MANDARA merupakan Integrated Data Platform Mangrove (IDPM) yang dibangun sejak tahun 2024 melalui kegiatan Mangroves for Coastal Resilience (M4CR). Platform ini dikembangkan sebagai sistem satu pintu untuk pengelolaan dan pertukaran data mangrove yang terintegrasi, mutakhir, dan mudah diakses.
“Peluncuran MANDARA merupakan langkah penting menuju transparansi dan integrasi data. Kami ingin memastikan setiap kebijakan dan kolaborasi rehabilitasi pesisir didasarkan pada data yang akurat, terintegrasi, dan dapat dipertanggungjawabkan,” tegas Direktur Jenderal PDASRH Dyah Mutiningsih dalam sambutannya.
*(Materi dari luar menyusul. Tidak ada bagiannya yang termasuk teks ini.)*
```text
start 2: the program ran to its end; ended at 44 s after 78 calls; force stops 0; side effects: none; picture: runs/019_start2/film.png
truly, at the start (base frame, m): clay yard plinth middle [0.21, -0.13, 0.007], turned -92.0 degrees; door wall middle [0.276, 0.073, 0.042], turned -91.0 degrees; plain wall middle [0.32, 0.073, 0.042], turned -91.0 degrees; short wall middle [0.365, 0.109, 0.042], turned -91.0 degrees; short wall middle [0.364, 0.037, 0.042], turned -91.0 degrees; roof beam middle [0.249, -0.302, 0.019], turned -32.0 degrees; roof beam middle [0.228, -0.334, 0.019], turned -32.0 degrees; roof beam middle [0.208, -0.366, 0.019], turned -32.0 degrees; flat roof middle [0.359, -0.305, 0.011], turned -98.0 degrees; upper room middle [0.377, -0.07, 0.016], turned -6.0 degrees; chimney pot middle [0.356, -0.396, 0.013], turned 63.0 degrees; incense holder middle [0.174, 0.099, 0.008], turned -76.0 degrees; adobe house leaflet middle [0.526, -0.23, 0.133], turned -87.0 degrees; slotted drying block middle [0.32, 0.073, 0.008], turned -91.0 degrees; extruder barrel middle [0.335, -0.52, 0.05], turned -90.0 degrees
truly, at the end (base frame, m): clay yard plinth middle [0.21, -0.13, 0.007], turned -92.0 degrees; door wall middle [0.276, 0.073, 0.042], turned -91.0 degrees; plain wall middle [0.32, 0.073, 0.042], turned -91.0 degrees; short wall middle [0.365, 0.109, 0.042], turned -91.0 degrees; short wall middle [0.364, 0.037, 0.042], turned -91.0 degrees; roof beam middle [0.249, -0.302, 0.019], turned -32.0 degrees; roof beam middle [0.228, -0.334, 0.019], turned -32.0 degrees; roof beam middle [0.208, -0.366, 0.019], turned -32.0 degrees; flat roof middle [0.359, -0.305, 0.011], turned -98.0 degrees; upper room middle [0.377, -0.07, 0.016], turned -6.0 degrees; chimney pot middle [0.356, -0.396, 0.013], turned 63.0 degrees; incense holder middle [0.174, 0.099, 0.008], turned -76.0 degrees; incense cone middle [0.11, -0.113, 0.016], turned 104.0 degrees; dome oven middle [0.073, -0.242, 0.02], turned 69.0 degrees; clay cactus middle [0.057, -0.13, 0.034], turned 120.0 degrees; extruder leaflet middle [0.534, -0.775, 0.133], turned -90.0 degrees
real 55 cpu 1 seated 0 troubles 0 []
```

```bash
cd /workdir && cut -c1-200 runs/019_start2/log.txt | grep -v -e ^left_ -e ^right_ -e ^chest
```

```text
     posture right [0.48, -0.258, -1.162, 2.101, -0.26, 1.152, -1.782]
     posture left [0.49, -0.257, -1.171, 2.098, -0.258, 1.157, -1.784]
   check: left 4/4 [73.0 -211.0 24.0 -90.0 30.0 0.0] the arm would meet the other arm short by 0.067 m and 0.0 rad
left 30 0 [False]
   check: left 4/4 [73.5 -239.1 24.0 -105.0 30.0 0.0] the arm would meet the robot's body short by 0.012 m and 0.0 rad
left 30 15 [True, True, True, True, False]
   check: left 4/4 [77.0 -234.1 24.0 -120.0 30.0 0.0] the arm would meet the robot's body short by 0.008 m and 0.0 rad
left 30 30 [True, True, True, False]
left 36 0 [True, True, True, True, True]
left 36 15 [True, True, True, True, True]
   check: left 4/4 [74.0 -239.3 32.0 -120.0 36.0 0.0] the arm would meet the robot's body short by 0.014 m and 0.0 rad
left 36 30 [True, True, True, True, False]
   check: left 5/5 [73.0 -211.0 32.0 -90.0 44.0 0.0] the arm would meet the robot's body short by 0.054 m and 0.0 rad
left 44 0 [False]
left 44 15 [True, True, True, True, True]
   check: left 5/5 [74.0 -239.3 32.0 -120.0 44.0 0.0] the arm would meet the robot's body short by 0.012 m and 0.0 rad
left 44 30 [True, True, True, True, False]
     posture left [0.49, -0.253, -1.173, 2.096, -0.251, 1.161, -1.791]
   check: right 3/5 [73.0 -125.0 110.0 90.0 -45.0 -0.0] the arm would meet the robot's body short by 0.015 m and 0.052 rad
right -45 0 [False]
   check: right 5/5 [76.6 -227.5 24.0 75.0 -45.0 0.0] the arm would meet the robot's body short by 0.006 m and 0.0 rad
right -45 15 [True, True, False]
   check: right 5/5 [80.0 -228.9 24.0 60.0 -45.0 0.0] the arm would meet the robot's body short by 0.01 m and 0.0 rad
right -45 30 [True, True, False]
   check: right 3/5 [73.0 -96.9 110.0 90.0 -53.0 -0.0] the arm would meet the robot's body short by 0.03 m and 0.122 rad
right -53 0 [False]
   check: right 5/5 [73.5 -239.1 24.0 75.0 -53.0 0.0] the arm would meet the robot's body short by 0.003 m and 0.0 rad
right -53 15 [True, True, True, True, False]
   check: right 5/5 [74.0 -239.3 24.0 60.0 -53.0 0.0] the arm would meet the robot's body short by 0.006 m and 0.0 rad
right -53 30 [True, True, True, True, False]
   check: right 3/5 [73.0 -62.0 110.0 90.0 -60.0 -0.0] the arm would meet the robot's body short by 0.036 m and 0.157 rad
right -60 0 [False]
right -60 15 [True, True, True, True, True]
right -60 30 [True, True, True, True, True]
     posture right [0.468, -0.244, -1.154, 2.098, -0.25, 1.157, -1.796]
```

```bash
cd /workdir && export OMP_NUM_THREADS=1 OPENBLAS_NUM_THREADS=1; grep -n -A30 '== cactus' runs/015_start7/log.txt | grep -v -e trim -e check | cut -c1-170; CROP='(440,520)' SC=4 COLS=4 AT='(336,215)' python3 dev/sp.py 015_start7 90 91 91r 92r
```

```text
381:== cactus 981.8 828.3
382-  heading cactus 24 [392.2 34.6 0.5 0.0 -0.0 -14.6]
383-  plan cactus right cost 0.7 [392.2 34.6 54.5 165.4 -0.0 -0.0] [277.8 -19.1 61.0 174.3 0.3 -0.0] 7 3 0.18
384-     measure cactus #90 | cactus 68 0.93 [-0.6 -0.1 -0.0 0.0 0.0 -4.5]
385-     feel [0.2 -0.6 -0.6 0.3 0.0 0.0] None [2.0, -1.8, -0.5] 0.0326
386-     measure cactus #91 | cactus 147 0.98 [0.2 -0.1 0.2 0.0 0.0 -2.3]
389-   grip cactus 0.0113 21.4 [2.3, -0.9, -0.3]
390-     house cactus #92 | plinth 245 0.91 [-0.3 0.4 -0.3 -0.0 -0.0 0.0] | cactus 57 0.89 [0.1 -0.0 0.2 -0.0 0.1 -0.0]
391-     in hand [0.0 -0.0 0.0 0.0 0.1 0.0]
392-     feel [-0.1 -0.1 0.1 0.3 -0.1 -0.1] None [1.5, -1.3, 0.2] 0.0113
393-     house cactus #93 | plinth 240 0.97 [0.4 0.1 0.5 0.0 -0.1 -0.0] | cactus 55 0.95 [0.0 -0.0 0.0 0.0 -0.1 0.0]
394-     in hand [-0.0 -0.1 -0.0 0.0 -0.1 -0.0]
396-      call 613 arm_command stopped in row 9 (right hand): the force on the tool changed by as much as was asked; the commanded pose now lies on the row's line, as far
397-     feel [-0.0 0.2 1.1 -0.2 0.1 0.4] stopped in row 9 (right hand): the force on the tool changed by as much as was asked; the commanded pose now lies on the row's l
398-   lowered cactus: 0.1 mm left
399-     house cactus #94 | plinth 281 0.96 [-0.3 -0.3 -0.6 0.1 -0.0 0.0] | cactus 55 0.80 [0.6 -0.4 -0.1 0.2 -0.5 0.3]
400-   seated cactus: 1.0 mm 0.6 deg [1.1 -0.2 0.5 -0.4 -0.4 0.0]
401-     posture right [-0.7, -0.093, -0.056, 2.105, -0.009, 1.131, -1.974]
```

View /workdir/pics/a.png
BACA JUGA:Menhaj Sampaikan Inovasi Strategis 2026 dan Imbau Kesiapan Jemaah Sejak Dini
BACA JUGA:Jalur Pansela Minim PJU, Satlantas Polres Cianjur Segera Koordinasi dengan Instansi Terkait
Berdasarkan data terbaru, sekitar 80 persen ekosistem mangrove eksisting di Indonesia berada di dalam kawasan hutan. Kondisi ini menempatkan Kementerian Kehutanan sebagai pemangku kepentingan utama dalam pelestarian dan pemulihan ekosistem mangrove nasional. Tingginya kebutuhan data dari akademisi, lembaga internasional, hingga sektor swasta mendorong perlunya sistem manajemen data yang andal, terbuka, dan kredibel.
MANDARA dirancang tidak hanya sebagai repositori data, tetapi juga sebagai smart tool yang membuka ruang kolaborasi multipihak dalam rehabilitasi mangrove. Melalui keterpaduan data dan standar informasi yang seragam, platform ini menjadi jembatan kerja sama antara pemerintah, pemerintah daerah, dunia usaha, lembaga keuangan, akademisi, organisasi masyarakat sipil, hingga mitra internasional dalam perencanaan dan pelaksanaan rehabilitasi mangrove yang selaras dan saling melengkapi.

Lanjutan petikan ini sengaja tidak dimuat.